The Financial Conduct Authority on June 18 closed its investigation into Drax Group plc and said no further action would be taken after a review of the company’s biomass sourcing disclosures and market disclosure requirements.
Drax said the probe had been announced on August 28, 2025, and said the closure brought the matter to an end. The FCA’s decision followed a review that Drax said lasted nearly 10 months and covered thousands of pages of material, but the regulator found no evidence requiring enforcement.
The result removes one legal risk for the operator of the UK’s largest biomass power station, but it does not settle the wider argument over whether imported wood pellets can support a credible low-carbon power model. Drax continues to say biomass provides dependable renewable electricity and supports the UK’s shift away from fossil fuels, while its biomass sourcing policy, updated in 2025, says the company reports monthly on compliance with UK sustainability criteria covering life-cycle emissions limits and land criteria.
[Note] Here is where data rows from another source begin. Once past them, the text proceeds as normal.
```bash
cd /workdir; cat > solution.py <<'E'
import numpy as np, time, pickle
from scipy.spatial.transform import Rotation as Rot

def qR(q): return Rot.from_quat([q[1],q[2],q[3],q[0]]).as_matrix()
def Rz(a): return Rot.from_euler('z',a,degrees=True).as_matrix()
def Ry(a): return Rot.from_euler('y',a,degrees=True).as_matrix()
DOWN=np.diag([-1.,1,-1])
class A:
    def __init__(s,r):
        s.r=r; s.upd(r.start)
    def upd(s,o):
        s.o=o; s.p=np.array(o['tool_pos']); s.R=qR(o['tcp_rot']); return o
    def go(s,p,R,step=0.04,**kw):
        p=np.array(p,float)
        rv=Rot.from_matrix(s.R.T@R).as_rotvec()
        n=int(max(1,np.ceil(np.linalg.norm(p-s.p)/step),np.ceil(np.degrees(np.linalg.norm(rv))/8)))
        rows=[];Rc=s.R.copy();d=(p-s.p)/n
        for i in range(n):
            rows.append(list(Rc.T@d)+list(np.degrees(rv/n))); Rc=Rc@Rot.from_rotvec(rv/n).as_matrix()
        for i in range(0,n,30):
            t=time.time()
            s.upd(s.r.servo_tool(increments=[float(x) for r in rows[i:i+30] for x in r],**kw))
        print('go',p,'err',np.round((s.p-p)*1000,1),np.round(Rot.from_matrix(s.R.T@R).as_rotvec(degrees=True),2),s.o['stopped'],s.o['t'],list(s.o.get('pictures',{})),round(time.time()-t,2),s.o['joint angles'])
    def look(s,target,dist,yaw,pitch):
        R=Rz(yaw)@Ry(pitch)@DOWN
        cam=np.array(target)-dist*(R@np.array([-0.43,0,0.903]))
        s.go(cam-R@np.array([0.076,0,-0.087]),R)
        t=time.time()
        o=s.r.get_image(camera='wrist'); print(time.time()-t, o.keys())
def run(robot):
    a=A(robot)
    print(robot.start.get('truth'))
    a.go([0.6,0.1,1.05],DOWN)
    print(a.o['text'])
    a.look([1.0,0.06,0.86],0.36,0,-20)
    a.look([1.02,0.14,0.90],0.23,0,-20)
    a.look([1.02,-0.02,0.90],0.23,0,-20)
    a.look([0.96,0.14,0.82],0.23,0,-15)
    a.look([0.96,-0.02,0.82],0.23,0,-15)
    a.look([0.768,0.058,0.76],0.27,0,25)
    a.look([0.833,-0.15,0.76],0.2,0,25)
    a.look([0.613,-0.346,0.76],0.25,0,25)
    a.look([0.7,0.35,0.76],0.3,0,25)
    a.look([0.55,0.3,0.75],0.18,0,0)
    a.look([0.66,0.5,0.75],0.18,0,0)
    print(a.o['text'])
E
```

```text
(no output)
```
The company’s fuel chain remains central to the dispute. Drax imports millions of tonnes of wood pellets each year from North America, and critics have long questioned both the carbon accounting and the disclosure standards behind that trade. Ember said Drax received £999 million in biomass subsidies in 2025 and generated around 4.5% of Great Britain’s electricity that year, figures that keep the company at the center of the UK power and subsidy debate. Ember also said subsidy payments are expected to fall sharply from 2027 and that Drax is likely to remain the UK’s biggest emitter until at least 2030.

The FCA outcome also lands against the backdrop of an earlier regulatory case. Ofgem opened an investigation into Drax Power Limited on May 31, 2023 and closed it on August 29, 2024, saying it found no evidence that the biomass was not sustainable or that Renewable Obligation Certificates had been issued incorrectly. In connection with that case, Drax agreed to pay £25 million into a voluntary redress fund tied to historical profiling data issues for Canada covering April 2021 to March 2022.

Policy support for the sector is still in play. The UK government said in February 2025 that it planned short-term support for large-scale biomass generators from 2027 to 2031, subject to value-for-money and sustainability checks. A parliamentary committee later said the agreed support with Drax would save about £170 million a year versus supporting gas and cut bills by around £6 per household per year. The FCA closure may narrow the legal overhang, but the test on trust, sourcing and subsidy legitimacy remains open.